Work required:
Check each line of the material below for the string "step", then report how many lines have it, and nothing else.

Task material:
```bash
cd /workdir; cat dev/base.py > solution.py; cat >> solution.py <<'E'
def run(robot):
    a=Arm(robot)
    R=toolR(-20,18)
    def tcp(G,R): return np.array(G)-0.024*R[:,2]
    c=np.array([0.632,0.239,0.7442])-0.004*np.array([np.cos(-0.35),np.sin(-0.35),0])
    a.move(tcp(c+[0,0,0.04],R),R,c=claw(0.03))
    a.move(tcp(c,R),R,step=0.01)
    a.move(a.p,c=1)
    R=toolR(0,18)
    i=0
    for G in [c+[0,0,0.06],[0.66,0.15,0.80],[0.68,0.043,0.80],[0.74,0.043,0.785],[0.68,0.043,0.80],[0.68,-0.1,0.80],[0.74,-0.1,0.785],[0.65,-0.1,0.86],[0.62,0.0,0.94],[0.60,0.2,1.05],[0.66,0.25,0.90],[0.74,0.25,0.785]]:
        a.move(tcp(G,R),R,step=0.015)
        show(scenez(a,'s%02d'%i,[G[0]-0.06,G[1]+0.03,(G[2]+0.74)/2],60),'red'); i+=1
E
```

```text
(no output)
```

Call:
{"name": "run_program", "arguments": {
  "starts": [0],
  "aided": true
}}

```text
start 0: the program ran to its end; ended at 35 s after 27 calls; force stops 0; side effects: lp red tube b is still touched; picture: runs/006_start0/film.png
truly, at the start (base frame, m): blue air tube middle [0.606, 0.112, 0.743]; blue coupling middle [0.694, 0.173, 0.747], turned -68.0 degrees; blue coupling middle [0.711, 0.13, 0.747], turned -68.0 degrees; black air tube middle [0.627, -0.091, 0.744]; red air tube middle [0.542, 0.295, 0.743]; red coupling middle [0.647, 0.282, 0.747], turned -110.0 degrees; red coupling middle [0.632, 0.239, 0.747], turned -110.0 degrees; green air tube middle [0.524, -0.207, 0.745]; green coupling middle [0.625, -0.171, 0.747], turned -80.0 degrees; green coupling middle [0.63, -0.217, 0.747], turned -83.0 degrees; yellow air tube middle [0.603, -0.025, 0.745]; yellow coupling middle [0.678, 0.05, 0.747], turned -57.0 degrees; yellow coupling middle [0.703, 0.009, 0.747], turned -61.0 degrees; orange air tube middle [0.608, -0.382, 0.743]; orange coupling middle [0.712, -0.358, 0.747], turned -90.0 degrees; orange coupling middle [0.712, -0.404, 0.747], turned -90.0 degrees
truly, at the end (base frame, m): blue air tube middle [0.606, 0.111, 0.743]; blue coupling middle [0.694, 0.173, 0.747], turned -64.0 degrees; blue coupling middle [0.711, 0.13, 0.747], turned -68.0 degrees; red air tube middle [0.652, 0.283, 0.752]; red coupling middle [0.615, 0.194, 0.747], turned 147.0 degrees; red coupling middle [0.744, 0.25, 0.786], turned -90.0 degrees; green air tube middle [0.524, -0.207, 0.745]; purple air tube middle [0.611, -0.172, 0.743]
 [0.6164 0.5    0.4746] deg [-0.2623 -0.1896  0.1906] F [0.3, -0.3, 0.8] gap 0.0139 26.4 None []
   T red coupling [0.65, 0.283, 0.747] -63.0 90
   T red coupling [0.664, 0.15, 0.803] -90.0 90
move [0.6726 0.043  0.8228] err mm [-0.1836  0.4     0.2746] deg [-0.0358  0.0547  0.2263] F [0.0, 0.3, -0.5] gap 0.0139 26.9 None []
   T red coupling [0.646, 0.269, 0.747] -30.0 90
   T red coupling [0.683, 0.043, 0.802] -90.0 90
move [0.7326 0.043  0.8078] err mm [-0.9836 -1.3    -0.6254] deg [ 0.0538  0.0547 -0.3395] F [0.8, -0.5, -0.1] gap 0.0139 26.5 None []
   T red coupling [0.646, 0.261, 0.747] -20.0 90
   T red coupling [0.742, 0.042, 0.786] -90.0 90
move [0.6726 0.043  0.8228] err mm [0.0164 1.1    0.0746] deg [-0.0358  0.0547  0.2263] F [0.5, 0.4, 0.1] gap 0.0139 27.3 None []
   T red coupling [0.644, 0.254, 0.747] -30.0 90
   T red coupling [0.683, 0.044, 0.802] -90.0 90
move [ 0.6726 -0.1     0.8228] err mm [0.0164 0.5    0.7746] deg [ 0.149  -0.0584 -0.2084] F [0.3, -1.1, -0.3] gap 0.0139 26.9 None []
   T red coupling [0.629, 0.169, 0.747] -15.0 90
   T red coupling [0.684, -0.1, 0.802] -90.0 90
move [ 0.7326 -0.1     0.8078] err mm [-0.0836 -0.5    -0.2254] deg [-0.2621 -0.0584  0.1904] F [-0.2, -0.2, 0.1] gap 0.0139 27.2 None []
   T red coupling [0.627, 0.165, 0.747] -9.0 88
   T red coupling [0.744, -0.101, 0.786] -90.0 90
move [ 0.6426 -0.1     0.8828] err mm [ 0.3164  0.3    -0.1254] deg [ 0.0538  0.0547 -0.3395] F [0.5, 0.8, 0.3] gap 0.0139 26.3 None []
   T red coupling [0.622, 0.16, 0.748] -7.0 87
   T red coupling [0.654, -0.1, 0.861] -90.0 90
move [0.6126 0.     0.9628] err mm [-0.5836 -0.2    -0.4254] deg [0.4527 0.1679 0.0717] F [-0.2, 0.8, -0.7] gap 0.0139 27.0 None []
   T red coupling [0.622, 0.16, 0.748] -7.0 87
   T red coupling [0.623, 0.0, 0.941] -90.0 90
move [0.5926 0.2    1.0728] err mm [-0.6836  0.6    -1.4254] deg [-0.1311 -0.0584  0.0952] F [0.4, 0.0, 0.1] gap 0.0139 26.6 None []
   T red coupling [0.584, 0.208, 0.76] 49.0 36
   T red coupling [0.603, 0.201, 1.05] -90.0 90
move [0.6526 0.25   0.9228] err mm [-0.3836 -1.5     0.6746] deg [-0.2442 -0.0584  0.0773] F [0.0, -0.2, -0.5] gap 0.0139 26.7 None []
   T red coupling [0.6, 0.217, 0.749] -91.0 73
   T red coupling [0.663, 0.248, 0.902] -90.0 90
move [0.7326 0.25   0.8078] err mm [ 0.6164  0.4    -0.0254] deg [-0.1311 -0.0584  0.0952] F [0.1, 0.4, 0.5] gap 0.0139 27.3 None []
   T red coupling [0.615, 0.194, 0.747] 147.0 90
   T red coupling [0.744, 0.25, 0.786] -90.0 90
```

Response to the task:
2